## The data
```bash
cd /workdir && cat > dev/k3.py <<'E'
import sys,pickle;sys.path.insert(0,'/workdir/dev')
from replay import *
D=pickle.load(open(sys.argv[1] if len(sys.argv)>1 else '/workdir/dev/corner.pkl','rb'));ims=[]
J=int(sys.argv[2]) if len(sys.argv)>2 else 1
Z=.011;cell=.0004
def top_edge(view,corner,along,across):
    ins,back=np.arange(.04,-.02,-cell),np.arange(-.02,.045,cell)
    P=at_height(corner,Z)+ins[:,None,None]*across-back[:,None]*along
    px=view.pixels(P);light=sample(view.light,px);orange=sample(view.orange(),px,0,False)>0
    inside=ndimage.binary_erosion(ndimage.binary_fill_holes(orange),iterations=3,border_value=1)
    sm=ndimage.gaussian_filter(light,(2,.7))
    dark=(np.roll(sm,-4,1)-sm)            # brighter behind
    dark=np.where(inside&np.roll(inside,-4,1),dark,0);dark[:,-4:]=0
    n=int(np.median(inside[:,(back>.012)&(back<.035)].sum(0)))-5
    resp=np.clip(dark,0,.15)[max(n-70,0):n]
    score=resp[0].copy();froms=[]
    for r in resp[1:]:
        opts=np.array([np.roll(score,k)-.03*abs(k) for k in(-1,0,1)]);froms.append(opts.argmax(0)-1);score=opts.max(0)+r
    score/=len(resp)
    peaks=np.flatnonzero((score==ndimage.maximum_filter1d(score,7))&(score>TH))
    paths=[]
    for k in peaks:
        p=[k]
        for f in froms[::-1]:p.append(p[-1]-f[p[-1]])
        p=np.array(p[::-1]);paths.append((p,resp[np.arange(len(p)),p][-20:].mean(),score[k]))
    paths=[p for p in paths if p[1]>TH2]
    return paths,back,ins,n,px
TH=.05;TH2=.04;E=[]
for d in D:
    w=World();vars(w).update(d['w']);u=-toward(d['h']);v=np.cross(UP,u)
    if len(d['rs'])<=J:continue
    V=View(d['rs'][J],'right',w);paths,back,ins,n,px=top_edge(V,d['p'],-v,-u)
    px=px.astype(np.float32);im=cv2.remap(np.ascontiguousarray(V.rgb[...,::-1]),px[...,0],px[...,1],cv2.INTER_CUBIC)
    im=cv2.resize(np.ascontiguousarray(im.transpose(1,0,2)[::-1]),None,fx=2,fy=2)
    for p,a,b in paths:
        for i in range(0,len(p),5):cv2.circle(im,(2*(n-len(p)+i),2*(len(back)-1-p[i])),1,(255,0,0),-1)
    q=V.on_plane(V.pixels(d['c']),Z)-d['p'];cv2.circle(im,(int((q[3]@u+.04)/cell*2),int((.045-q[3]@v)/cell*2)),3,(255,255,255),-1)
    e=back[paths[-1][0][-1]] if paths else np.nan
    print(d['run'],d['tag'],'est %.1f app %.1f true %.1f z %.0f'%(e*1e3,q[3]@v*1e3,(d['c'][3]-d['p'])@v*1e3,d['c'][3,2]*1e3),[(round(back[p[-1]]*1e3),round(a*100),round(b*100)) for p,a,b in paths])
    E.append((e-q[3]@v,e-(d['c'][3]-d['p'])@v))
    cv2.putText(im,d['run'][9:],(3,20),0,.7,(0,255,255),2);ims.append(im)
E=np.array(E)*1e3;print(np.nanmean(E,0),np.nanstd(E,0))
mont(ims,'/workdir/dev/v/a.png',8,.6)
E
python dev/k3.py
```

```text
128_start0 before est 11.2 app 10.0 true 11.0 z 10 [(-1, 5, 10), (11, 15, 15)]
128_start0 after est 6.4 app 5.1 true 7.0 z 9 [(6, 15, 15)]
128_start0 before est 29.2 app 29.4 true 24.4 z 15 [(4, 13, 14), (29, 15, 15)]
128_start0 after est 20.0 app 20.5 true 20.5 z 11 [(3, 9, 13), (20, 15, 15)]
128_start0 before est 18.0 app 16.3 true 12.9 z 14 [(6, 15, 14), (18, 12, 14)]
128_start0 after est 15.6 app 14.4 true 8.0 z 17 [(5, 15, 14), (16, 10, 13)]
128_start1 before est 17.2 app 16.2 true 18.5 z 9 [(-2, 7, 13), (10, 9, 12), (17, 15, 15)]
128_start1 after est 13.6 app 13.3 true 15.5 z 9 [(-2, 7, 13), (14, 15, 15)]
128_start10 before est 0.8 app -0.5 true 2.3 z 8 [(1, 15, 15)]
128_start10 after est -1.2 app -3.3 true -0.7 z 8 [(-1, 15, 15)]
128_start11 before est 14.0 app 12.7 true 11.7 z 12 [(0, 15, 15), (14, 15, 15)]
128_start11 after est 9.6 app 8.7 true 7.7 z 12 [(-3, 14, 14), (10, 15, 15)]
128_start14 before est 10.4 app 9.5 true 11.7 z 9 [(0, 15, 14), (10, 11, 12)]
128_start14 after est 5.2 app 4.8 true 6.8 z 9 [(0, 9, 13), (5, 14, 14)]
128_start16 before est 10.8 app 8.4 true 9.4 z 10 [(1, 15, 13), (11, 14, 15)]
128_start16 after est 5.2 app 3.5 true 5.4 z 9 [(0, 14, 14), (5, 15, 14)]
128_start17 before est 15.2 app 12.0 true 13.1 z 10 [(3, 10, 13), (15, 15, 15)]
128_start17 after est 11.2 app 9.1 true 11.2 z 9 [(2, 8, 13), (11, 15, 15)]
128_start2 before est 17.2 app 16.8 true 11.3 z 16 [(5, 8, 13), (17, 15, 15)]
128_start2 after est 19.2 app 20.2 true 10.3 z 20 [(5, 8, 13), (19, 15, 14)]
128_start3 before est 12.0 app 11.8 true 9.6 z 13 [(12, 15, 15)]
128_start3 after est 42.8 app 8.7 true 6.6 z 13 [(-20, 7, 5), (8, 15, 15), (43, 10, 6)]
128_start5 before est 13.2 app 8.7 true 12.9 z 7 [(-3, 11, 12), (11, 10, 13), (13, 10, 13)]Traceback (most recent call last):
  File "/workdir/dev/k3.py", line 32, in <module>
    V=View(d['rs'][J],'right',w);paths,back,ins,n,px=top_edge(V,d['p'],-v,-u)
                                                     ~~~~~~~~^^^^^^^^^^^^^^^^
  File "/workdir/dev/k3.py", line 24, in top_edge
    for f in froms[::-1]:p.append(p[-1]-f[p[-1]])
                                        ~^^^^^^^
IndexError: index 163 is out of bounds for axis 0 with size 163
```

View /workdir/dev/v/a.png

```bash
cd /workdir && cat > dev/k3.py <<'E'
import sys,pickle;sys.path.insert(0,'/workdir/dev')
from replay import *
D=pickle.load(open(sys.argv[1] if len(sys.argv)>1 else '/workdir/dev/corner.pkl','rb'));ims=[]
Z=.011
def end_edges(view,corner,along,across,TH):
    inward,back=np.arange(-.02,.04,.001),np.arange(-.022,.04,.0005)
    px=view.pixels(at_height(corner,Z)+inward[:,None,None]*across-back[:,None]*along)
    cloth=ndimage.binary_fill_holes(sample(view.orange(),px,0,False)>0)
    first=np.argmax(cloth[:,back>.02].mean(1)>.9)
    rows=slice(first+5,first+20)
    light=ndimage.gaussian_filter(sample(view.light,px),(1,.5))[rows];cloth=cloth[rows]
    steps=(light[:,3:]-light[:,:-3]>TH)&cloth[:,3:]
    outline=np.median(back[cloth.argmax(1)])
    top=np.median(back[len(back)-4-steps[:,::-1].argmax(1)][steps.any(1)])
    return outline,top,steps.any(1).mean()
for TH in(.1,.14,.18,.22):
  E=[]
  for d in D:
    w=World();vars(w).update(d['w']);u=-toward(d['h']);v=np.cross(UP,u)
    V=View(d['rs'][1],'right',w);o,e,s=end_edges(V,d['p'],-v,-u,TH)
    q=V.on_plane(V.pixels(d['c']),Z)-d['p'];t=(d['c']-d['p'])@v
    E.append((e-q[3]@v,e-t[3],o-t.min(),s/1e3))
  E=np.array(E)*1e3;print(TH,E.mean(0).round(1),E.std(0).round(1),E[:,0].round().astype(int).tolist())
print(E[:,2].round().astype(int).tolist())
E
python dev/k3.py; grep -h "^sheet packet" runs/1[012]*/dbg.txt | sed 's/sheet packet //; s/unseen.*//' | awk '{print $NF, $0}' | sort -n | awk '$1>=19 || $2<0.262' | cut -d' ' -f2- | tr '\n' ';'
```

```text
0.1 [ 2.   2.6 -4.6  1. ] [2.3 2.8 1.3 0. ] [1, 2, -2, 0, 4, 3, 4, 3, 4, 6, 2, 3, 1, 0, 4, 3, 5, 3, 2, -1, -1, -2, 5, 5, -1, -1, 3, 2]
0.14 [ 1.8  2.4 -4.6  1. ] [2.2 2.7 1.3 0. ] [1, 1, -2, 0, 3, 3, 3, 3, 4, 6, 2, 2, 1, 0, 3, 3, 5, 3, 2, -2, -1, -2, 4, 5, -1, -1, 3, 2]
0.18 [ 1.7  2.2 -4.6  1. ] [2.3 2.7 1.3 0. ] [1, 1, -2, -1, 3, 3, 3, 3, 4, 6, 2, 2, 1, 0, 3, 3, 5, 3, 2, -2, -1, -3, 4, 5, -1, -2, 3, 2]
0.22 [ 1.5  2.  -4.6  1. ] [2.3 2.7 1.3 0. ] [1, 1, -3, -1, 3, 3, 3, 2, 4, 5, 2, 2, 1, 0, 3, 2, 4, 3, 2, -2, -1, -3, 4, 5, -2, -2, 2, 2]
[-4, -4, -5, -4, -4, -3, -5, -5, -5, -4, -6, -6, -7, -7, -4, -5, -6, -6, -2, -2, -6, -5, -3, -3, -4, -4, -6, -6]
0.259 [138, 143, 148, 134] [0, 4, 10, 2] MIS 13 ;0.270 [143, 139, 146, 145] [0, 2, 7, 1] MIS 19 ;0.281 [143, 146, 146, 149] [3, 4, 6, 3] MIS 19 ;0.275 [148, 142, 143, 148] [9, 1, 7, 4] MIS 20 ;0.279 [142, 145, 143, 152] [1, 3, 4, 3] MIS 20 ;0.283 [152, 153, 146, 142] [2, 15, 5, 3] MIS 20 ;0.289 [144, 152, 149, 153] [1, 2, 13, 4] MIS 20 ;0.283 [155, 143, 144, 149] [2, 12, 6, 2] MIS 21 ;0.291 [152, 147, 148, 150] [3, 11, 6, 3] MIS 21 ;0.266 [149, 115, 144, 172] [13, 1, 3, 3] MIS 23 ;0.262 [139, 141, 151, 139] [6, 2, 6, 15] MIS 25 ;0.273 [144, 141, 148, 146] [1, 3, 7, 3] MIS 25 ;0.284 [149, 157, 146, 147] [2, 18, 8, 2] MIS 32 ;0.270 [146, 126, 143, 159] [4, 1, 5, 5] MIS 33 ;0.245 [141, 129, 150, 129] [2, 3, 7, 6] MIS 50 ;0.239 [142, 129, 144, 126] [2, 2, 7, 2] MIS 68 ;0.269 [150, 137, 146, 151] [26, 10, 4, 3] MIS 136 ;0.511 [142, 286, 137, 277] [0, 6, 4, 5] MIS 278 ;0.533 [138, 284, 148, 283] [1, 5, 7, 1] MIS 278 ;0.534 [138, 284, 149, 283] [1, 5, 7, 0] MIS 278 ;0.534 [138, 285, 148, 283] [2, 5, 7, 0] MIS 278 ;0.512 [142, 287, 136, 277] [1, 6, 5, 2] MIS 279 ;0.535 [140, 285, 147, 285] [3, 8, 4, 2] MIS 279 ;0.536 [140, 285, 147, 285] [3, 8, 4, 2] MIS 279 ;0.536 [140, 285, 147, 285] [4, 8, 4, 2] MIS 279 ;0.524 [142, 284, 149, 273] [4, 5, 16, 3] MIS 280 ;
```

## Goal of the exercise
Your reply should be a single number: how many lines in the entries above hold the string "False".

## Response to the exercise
2